Ok, so I moved hosts this past weekend.   I have everything up and running on the new host, save for two problems my users have noticed.   Problem one, is that the date on the "Users Online" page reads "December 31, 1969, 06:00:00 PM" currently.   The time changes, but the date remains the same.   However, threads and posts read the correct date and time. (after setting the new offset.)   

My server echoes this time and date: [khan]$ date
Mon Jun  6 13:48:30 PDT 2005
[khan]$
 

Here is an image that illustrates the problem.




The second problem is that the forum only shows one online user (me), regardless of who or how many users are online.   Right now there are three people browsing the forum, besides me.   I have confirmed this with the three users.

Here is an image that illustrates the problem.



Anyone have any ideas on what might be causing this, and how to fix it?

Oldiesmann

Looks like it's either an issue with one of the Sources files that writes this data, or there's a problem with the log_online table. That date you're seeing is the default UNIX timestamp and will be used if the value passed for the log time is not a valid date. Try re-uploading the Sources directory.
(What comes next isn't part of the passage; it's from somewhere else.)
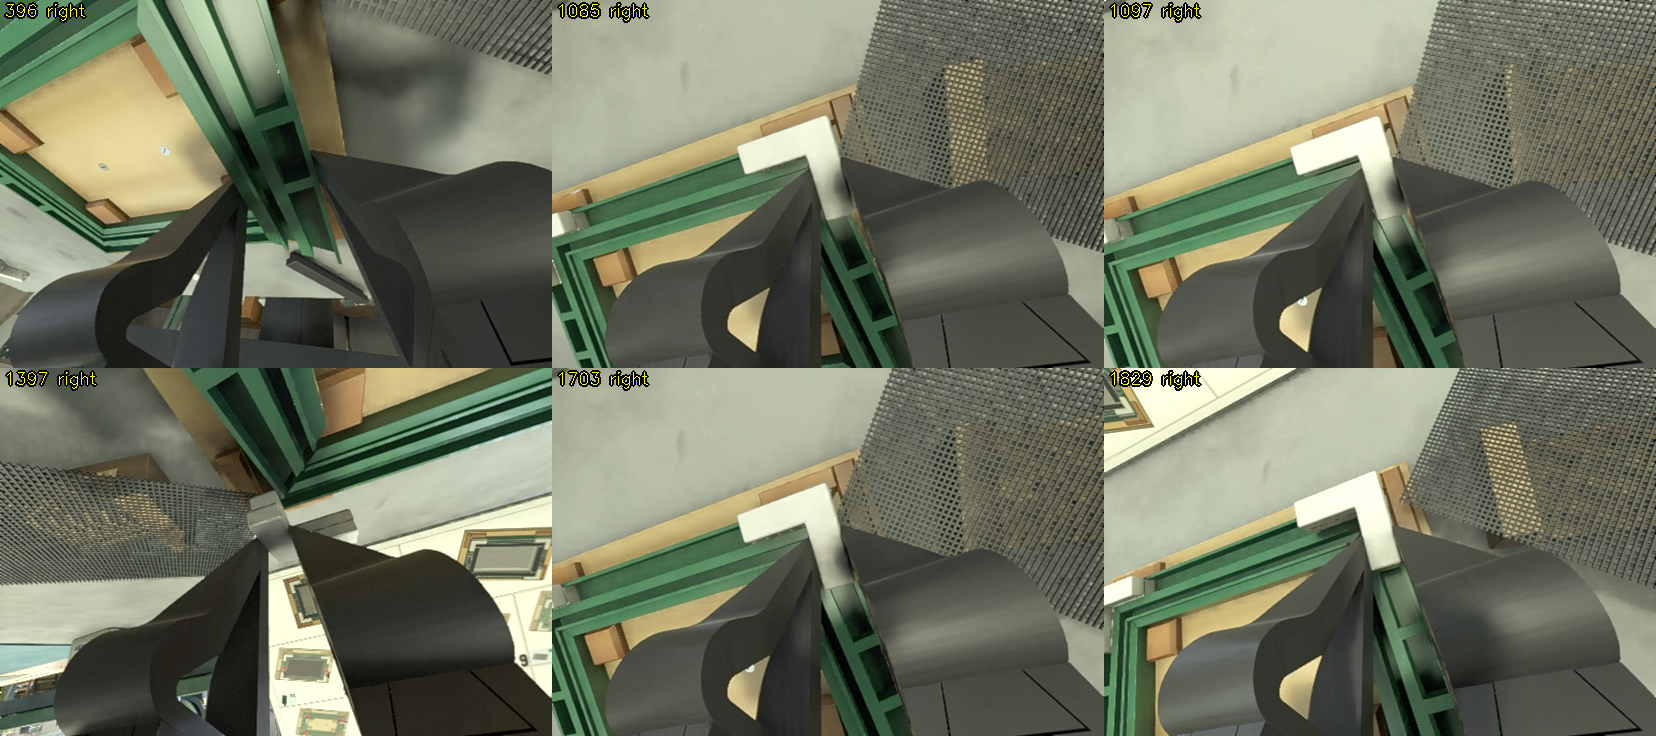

Also, run this query in phpMyAdmin

CHECK TABLE smf_log_online;

If it returns anything other than "OK", run the following query:

REPAIR TABLE smf_log_online;

ephekt

Quote from: Oldiesmann on June 06, 2005, 05:29:59 PM
Looks like it's either an issue with one of the Sources files that writes this data, or there's a problem with the log_online table. That date you're seeing is the default UNIX timestamp and will be used if the value passed for the log time is not a valid date. Try re-uploading the Sources directory.
I used wget to pull everything over, cleaned it up and replaced the index file.   I'm still having the same problems.
QuoteAlso, run this query in phpMyAdmin

CHECK TABLE smf_log_online;
That query returns OK.

[Unknown]


ephekt


[Unknown]

Have you changed the server's default sql_mode?  SMF expects it to be set to MySQL's default, not ansi.  1.1 has an option to change it on the fly, although of course this is less efficient.

-[Unknown]

ephekt

Seeing as how I have no idea how to change SMF's default SQL mode, I'd say no.  :P    My new host may use some oddball method I'm unaware of, but I've yet to run into any problems with my other applications.

[Unknown]

Try running this in phpMyAdmin:

SELECT @@sql_mode;

What is phpMyAdmin?

What result does it give?

-[Unknown]

ephekt

#8

[Unknown]

Interesting.  I wonder if phpMyAdmin might be changing it.. I doubt.

Okay, what about:

SHOW CREATE TABLE smf_log_online;

-[Unknown]

ephekt

#10
CREATE TABLE `smf_log_online` (\n  `session` varchar(32) NOT NULL default '',\n  `logTime` timestamp NOT NULL default '0000-00-00 00:00:00',\n  `ID_MEMBER` mediumint(8) unsigned NOT NULL default '0',\n  `ip` int(11) unsigned NOT NULL default '0',\n  `url` text NOT NULL,\n  PRIMARY KEY  (`session`),\n  KEY `online` (`logTime`,`ID_MEMBER`),\n  KEY `ID_MEMBER` (`ID_MEMBER`)\n) ENGINE=MyISAM DEFAULT CHARSET=latin1

[Unknown]

ALTER TABLE smf_log_online
CHANGE COLUMN logTime logTime timestamp NOT NULL default CURRENT_TIMESTAMP ON UPDATE CURRENT_TIMESTAMP;

Does that help?

-[Unknown]

ephekt

#12
The first lines runs just fine, but doesn't return anything.    When I run the second command, I get this:
QuoteSQL-query:

CHANGE COLUMN logTime logTime timestamp NOT NULL default CURRENT_TIMESTAMP ON UPDATE CURRENT_TIMESTAMP

MySQL said: Documentation
#1064 - You have an error in your SQL syntax; check the manual that corresponds to your MySQL server version for the right syntax to use near 'COLUMN logTime logTime timestamp NOT NULL default CURRENT_TIMESTAMP ON UPDATE CU' at line 1

I tried pasting it directly into the query box and saving it as a .sql file and importing it.

[Unknown]

That is one query, on two lines.  Please enter the entire thing into the box at once.

-[Unknown]

ephekt

#14
Ok, well I feel stupid now.  :P

That seems to have fixed it though!   I apologize for my cluelessness and I appreciate all of your help, Unknown.    Thanks to everyone who replied as well.

Any idea why this happened?   Did I mess up the db export/import somehow?

[Unknown]

Well, for some reason the table wasn't created as the MySQL documentation (and my experience with 4.1 and 5.0) describes....

-[Unknown]

ckamstra

Just had this same problem with 1.0.7, this fixed it, thumbs up!!